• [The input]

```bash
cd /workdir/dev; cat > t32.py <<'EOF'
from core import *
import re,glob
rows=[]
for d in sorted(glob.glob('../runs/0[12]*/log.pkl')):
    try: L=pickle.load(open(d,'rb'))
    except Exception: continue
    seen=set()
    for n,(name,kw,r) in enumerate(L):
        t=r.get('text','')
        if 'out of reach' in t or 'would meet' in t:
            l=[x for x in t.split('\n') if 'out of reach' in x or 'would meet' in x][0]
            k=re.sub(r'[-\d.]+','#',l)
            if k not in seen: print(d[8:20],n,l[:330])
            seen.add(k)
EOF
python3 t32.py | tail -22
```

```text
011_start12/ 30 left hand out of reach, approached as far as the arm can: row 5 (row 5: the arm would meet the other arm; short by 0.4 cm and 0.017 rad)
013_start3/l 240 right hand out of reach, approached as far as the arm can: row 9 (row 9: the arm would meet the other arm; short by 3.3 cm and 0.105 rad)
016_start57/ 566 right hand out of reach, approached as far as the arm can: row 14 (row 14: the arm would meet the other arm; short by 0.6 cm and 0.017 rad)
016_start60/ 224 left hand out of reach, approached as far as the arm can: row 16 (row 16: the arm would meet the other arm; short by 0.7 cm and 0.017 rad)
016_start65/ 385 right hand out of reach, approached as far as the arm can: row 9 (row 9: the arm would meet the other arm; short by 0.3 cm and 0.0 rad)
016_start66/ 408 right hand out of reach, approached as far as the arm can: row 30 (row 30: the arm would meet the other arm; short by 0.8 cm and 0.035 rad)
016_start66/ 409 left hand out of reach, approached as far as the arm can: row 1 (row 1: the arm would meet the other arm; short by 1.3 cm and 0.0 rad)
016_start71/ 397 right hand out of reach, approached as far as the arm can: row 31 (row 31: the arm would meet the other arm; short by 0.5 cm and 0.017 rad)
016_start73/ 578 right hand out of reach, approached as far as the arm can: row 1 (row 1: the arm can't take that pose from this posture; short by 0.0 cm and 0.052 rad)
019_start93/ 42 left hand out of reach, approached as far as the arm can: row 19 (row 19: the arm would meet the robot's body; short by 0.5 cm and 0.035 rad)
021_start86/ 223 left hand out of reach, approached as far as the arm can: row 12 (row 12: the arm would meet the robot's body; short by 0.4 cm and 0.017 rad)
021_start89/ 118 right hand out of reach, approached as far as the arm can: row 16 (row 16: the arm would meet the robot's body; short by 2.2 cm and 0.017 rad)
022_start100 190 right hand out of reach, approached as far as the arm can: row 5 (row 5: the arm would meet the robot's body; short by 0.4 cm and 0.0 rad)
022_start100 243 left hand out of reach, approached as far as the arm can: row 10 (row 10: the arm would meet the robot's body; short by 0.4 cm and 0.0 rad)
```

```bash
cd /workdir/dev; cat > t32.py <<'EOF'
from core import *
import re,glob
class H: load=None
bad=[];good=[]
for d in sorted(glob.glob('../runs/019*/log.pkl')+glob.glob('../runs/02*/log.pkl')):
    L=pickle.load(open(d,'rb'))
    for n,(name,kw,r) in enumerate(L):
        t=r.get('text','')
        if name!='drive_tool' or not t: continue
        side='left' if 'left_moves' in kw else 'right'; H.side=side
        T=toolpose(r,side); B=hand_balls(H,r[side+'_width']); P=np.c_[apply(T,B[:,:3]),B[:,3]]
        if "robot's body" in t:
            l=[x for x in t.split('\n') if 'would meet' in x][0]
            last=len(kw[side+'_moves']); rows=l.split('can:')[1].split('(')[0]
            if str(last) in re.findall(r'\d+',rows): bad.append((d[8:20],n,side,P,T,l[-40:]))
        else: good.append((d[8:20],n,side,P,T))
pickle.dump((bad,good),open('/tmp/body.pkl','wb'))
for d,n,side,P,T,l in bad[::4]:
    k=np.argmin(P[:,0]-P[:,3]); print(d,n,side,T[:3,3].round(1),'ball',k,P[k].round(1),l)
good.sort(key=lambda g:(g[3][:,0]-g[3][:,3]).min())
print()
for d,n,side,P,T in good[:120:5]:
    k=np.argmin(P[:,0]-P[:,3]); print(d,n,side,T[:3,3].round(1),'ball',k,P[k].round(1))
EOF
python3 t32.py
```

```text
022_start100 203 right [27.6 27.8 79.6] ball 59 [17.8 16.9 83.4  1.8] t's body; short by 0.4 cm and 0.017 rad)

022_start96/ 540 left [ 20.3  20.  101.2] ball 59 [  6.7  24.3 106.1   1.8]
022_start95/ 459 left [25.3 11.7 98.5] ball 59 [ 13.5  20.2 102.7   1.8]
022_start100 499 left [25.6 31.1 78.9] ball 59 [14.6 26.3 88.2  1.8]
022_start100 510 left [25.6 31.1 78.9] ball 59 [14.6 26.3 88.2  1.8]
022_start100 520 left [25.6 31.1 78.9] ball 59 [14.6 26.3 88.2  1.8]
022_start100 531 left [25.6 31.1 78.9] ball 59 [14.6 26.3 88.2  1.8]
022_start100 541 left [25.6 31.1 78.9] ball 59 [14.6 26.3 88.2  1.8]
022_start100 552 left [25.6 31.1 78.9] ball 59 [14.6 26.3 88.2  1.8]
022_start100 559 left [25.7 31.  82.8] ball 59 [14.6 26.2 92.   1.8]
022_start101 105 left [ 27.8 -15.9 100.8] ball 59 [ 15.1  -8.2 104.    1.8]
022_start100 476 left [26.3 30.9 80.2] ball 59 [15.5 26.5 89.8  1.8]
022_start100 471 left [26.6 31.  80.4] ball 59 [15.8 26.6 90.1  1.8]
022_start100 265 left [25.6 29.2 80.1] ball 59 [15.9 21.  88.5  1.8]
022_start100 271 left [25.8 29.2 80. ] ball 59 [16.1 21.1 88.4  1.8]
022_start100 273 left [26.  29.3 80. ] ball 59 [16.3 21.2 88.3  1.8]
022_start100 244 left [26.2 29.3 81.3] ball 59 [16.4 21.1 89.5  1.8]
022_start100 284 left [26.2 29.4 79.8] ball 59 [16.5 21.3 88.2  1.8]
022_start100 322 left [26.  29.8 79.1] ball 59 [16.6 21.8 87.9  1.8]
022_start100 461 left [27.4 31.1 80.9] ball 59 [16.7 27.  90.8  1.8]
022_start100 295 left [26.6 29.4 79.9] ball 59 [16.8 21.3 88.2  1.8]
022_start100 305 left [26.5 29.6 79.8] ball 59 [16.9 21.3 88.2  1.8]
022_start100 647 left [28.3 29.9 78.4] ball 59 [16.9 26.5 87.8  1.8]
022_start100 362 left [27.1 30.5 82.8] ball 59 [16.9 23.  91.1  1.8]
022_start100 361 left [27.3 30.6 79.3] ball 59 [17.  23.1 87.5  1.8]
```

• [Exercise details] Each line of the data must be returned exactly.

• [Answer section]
```bash
cd /workdir/dev; cat > t32.py <<'EOF'
from core import *
import re,glob
rows=[]
for d in sorted(glob.glob('../runs/0[12]*/log.pkl')):
    try: L=pickle.load(open(d,'rb'))
    except Exception: continue
    seen=set()
    for n,(name,kw,r) in enumerate(L):
        t=r.get('text','')
        if 'out of reach' in t or 'would meet' in t:
            l=[x for x in t.split('\n') if 'out of reach' in x or 'would meet' in x][0]
            k=re.sub(r'[-\d.]+','#',l)
            if k not in seen: print(d[8:20],n,l[:330])
            seen.add(k)
EOF
python3 t32.py | tail -22
```

```text
011_start12/ 30 left hand out of reach, approached as far as the arm can: row 5 (row 5: the arm would meet the other arm; short by 0.4 cm and 0.017 rad)
013_start3/l 240 right hand out of reach, approached as far as the arm can: row 9 (row 9: the arm would meet the other arm; short by 3.3 cm and 0.105 rad)
016_start57/ 566 right hand out of reach, approached as far as the arm can: row 14 (row 14: the arm would meet the other arm; short by 0.6 cm and 0.017 rad)
016_start60/ 224 left hand out of reach, approached as far as the arm can: row 16 (row 16: the arm would meet the other arm; short by 0.7 cm and 0.017 rad)
016_start65/ 385 right hand out of reach, approached as far as the arm can: row 9 (row 9: the arm would meet the other arm; short by 0.3 cm and 0.0 rad)
016_start66/ 408 right hand out of reach, approached as far as the arm can: row 30 (row 30: the arm would meet the other arm; short by 0.8 cm and 0.035 rad)
016_start66/ 409 left hand out of reach, approached as far as the arm can: row 1 (row 1: the arm would meet the other arm; short by 1.3 cm and 0.0 rad)
016_start71/ 397 right hand out of reach, approached as far as the arm can: row 31 (row 31: the arm would meet the other arm; short by 0.5 cm and 0.017 rad)
016_start73/ 578 right hand out of reach, approached as far as the arm can: row 1 (row 1: the arm can't take that pose from this posture; short by 0.0 cm and 0.052 rad)
019_start93/ 42 left hand out of reach, approached as far as the arm can: row 19 (row 19: the arm would meet the robot's body; short by 0.5 cm and 0.035 rad)
021_start86/ 223 left hand out of reach, approached as far as the arm can: row 12 (row 12: the arm would meet the robot's body; short by 0.4 cm and 0.017 rad)
021_start89/ 118 right hand out of reach, approached as far as the arm can: row 16 (row 16: the arm would meet the robot's body; short by 2.2 cm and 0.017 rad)
022_start100 190 right hand out of reach, approached as far as the arm can: row 5 (row 5: the arm would meet the robot's body; short by 0.4 cm and 0.0 rad)
022_start100 243 left hand out of reach, approached as far as the arm can: row 10 (row 10: the arm would meet the robot's body; short by 0.4 cm and 0.0 rad)
```

```bash
cd /workdir/dev; cat > t32.py <<'EOF'
from core import *
import re,glob
class H: load=None
bad=[];good=[]
for d in sorted(glob.glob('../runs/019*/log.pkl')+glob.glob('../runs/02*/log.pkl')):
    L=pickle.load(open(d,'rb'))
    for n,(name,kw,r) in enumerate(L):
        t=r.get('text','')
        if name!='drive_tool' or not t: continue
        side='left' if 'left_moves' in kw else 'right'; H.side=side
        T=toolpose(r,side); B=hand_balls(H,r[side+'_width']); P=np.c_[apply(T,B[:,:3]),B[:,3]]
        if "robot's body" in t:
            l=[x for x in t.split('\n') if 'would meet' in x][0]
            last=len(kw[side+'_moves']); rows=l.split('can:')[1].split('(')[0]
            if str(last) in re.findall(r'\d+',rows): bad.append((d[8:20],n,side,P,T,l[-40:]))
        else: good.append((d[8:20],n,side,P,T))
pickle.dump((bad,good),open('/tmp/body.pkl','wb'))
for d,n,side,P,T,l in bad[::4]:
    k=np.argmin(P[:,0]-P[:,3]); print(d,n,side,T[:3,3].round(1),'ball',k,P[k].round(1),l)
good.sort(key=lambda g:(g[3][:,0]-g[3][:,3]).min())
print()
for d,n,side,P,T in good[:120:5]:
    k=np.argmin(P[:,0]-P[:,3]); print(d,n,side,T[:3,3].round(1),'ball',k,P[k].round(1))
EOF
python3 t32.py
```

```text
022_start100 203 right [27.6 27.8 79.6] ball 59 [17.8 16.9 83.4  1.8] t's body; short by 0.4 cm and 0.017 rad)

022_start96/ 540 left [ 20.3  20.  101.2] ball 59 [  6.7  24.3 106.1   1.8]
022_start95/ 459 left [25.3 11.7 98.5] ball 59 [ 13.5  20.2 102.7   1.8]
022_start100 499 left [25.6 31.1 78.9] ball 59 [14.6 26.3 88.2  1.8]
022_start100 510 left [25.6 31.1 78.9] ball 59 [14.6 26.3 88.2  1.8]
022_start100 520 left [25.6 31.1 78.9] ball 59 [14.6 26.3 88.2  1.8]
022_start100 531 left [25.6 31.1 78.9] ball 59 [14.6 26.3 88.2  1.8]
022_start100 541 left [25.6 31.1 78.9] ball 59 [14.6 26.3 88.2  1.8]
022_start100 552 left [25.6 31.1 78.9] ball 59 [14.6 26.3 88.2  1.8]
022_start100 559 left [25.7 31.  82.8] ball 59 [14.6 26.2 92.   1.8]
022_start101 105 left [ 27.8 -15.9 100.8] ball 59 [ 15.1  -8.2 104.    1.8]
022_start100 476 left [26.3 30.9 80.2] ball 59 [15.5 26.5 89.8  1.8]
022_start100 471 left [26.6 31.  80.4] ball 59 [15.8 26.6 90.1  1.8]
022_start100 265 left [25.6 29.2 80.1] ball 59 [15.9 21.  88.5  1.8]
022_start100 271 left [25.8 29.2 80. ] ball 59 [16.1 21.1 88.4  1.8]
022_start100 273 left [26.  29.3 80. ] ball 59 [16.3 21.2 88.3  1.8]
022_start100 244 left [26.2 29.3 81.3] ball 59 [16.4 21.1 89.5  1.8]
022_start100 284 left [26.2 29.4 79.8] ball 59 [16.5 21.3 88.2  1.8]
022_start100 322 left [26.  29.8 79.1] ball 59 [16.6 21.8 87.9  1.8]
022_start100 461 left [27.4 31.1 80.9] ball 59 [16.7 27.  90.8  1.8]
022_start100 295 left [26.6 29.4 79.9] ball 59 [16.8 21.3 88.2  1.8]
022_start100 305 left [26.5 29.6 79.8] ball 59 [16.9 21.3 88.2  1.8]
022_start100 647 left [28.3 29.9 78.4] ball 59 [16.9 26.5 87.8  1.8]
022_start100 362 left [27.1 30.5 82.8] ball 59 [16.9 23.  91.1  1.8]
022_start100 361 left [27.3 30.6 79.3] ball 59 [17.  23.1 87.5  1.8]
```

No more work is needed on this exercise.